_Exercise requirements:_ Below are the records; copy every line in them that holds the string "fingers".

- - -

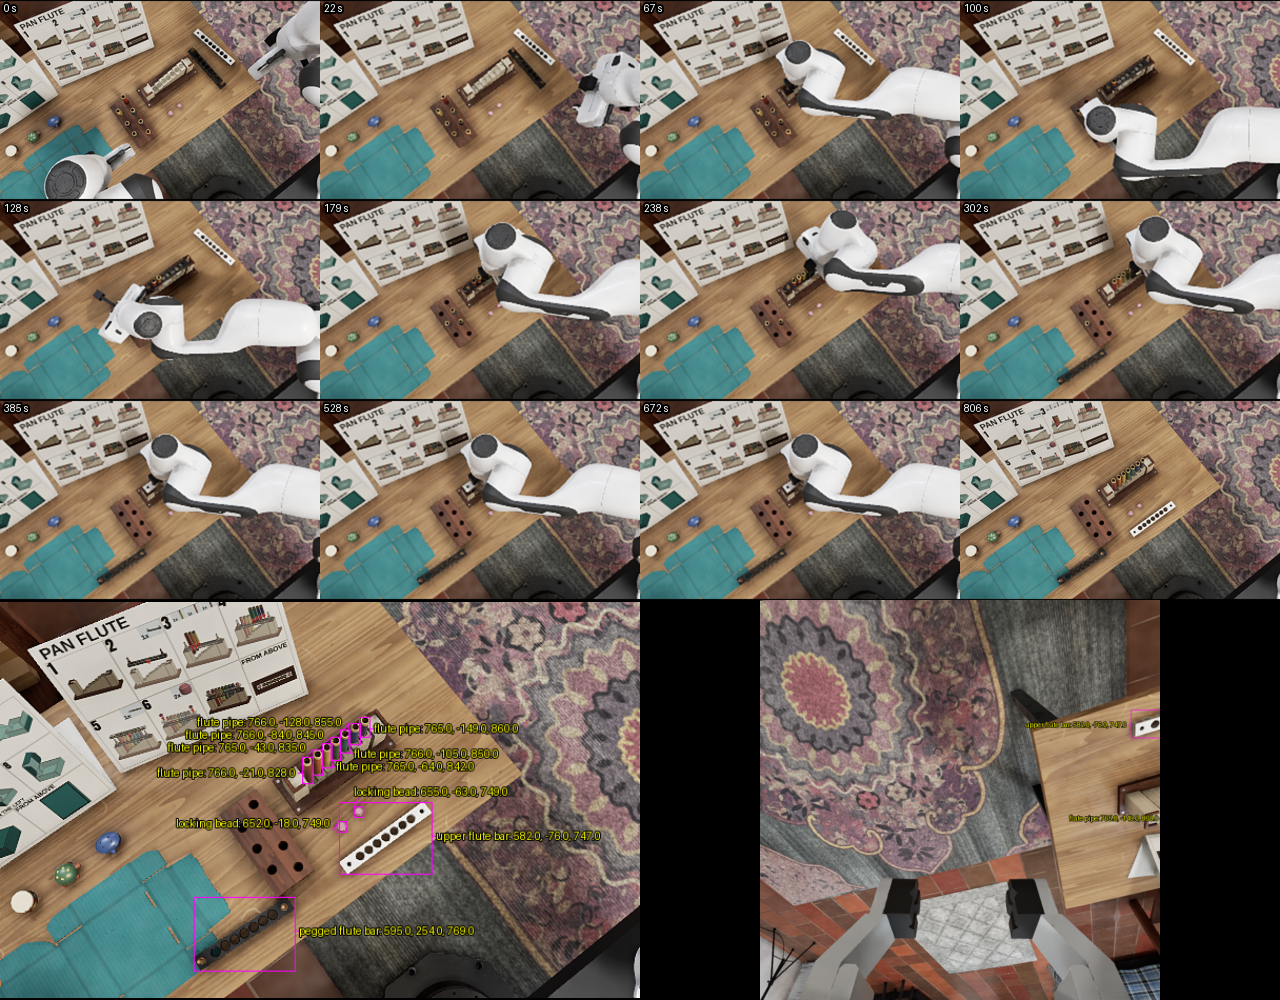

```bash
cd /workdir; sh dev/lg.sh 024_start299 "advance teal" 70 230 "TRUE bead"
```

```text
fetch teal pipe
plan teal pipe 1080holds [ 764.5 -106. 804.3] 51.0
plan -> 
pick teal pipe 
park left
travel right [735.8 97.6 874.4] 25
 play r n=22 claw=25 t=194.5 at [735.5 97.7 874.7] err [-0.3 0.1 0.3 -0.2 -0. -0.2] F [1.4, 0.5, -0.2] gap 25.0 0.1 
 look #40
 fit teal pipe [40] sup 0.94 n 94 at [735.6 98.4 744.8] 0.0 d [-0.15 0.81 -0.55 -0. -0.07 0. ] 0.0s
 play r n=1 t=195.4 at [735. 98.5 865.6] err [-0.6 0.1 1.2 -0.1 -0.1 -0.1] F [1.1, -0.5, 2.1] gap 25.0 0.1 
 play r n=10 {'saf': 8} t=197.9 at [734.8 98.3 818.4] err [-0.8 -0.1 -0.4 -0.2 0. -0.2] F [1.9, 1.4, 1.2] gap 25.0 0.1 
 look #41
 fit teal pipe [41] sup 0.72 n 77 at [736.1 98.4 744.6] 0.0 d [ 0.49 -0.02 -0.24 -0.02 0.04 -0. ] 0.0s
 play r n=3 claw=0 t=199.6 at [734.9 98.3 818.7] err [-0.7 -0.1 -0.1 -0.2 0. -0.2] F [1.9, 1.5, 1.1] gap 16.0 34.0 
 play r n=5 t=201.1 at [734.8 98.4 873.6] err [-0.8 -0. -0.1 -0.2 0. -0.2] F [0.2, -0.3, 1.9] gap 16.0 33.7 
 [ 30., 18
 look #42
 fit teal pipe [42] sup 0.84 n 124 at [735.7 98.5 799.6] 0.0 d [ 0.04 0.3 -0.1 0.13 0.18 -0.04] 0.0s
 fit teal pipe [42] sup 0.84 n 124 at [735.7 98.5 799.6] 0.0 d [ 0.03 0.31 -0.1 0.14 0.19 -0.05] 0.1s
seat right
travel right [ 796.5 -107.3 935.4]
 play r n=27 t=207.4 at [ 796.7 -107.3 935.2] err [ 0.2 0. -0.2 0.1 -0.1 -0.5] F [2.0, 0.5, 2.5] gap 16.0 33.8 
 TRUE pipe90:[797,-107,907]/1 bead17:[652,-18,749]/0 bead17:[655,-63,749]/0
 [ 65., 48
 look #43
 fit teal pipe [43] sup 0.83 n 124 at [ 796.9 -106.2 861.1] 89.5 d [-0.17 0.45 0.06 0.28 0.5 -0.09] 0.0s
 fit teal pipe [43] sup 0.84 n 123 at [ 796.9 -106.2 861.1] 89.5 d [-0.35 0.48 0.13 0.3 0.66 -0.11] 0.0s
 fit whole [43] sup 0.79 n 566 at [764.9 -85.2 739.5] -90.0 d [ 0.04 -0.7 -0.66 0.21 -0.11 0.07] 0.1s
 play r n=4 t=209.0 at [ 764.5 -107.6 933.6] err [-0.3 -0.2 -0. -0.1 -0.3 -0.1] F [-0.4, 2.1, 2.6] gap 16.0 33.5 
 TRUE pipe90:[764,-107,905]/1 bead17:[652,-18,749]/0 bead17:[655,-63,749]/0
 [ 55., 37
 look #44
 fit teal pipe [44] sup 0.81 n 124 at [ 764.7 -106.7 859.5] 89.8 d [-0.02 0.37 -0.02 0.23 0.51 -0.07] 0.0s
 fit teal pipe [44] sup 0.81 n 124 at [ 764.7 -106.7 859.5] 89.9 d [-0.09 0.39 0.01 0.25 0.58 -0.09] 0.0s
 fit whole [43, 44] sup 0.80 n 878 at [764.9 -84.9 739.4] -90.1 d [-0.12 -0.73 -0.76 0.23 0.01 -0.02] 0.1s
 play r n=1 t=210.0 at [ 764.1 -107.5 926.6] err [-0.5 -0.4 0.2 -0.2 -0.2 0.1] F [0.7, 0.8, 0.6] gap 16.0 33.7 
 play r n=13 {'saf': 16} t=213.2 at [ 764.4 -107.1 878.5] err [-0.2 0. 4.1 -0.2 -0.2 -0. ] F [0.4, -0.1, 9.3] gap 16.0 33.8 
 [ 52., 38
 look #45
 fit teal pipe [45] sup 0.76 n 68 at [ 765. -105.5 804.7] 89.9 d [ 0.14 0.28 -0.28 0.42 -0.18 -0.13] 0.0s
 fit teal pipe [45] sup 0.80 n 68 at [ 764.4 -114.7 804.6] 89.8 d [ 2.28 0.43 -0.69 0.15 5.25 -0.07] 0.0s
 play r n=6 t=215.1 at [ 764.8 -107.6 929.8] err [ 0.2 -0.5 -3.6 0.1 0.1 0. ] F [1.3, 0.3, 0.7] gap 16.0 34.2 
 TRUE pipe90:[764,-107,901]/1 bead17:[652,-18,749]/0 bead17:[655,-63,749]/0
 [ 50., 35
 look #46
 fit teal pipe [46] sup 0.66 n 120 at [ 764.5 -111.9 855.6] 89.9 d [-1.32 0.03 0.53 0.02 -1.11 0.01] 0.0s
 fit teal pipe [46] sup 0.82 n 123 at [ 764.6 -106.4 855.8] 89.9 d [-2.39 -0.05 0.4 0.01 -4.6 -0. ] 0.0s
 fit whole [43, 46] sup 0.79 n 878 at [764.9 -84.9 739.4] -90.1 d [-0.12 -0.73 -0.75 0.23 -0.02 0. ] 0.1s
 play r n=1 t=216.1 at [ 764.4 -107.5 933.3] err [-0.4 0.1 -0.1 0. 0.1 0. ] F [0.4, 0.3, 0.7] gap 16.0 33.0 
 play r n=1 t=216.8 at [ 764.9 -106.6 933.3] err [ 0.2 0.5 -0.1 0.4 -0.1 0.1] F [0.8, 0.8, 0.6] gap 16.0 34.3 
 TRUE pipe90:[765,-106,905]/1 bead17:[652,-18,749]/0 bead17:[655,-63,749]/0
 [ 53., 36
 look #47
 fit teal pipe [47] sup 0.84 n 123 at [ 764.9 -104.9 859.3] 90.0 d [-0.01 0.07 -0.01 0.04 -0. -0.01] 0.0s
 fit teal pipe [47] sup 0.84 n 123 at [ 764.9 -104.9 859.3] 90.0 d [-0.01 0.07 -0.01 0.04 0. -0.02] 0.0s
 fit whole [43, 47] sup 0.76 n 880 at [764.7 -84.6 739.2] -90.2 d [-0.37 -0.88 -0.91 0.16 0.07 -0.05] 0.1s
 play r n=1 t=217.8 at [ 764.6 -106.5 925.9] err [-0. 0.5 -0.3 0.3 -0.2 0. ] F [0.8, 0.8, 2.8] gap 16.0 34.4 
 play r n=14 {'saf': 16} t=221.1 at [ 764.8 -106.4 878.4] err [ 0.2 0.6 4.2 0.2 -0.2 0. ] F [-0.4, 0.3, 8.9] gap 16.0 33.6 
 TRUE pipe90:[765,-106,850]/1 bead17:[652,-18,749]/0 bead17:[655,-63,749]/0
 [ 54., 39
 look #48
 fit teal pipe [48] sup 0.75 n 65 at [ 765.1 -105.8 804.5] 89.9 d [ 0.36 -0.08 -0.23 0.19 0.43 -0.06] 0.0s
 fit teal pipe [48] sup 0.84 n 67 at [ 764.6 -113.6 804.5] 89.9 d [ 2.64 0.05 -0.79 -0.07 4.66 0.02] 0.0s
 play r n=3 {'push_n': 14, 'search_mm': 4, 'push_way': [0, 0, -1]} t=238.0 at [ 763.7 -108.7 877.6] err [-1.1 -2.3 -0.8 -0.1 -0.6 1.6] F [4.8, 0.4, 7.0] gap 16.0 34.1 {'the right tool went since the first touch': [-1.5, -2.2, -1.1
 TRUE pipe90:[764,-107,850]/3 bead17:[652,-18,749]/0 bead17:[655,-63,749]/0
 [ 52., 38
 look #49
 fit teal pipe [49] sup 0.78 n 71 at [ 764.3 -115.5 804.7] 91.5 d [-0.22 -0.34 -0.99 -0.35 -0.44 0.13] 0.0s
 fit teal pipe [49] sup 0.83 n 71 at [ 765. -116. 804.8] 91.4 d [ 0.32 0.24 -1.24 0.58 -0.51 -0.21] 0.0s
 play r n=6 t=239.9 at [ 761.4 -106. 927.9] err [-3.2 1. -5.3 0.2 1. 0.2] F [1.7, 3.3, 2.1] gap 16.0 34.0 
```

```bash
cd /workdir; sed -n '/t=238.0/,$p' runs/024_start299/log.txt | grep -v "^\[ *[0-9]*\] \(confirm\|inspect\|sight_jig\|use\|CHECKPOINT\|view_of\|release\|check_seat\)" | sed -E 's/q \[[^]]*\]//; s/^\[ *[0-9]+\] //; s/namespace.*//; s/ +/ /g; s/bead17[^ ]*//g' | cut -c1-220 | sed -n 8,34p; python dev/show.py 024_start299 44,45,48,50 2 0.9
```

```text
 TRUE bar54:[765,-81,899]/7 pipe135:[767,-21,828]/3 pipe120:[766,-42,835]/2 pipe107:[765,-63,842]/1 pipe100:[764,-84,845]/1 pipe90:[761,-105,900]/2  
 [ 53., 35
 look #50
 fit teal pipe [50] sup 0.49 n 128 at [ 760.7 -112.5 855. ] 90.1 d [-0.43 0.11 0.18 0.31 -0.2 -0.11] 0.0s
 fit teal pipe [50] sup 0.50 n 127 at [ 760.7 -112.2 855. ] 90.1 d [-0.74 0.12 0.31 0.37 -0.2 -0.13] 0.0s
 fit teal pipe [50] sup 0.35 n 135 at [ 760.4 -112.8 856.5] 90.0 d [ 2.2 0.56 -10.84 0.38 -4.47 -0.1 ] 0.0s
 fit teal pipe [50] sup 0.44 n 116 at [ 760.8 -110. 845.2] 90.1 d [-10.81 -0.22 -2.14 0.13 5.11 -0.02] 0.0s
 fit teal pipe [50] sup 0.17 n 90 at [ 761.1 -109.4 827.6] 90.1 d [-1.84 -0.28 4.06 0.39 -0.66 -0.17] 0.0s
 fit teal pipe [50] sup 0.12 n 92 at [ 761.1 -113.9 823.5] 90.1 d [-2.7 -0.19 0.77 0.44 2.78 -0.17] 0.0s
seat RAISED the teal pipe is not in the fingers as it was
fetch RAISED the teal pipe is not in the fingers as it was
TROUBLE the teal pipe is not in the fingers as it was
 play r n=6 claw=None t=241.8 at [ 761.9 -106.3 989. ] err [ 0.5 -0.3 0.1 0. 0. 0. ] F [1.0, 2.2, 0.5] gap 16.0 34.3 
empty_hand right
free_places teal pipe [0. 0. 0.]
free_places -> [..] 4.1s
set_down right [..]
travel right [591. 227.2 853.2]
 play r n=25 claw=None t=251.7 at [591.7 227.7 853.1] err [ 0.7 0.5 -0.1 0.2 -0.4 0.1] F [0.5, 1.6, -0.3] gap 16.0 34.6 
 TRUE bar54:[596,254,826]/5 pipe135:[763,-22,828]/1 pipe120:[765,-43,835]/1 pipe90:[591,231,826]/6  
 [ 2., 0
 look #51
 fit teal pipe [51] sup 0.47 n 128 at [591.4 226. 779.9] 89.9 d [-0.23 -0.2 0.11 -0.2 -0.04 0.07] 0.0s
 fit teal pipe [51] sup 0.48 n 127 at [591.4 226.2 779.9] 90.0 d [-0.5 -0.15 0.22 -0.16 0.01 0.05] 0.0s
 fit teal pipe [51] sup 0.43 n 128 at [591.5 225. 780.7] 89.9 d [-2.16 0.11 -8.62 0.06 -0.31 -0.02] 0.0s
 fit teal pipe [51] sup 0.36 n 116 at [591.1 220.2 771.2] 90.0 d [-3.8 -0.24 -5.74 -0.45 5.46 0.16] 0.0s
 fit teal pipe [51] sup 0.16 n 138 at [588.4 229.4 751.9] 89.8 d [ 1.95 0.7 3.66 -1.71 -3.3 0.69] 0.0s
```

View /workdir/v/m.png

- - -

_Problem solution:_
seat RAISED the teal pipe is not in the fingers as it was
fetch RAISED the teal pipe is not in the fingers as it was
TROUBLE the teal pipe is not in the fingers as it was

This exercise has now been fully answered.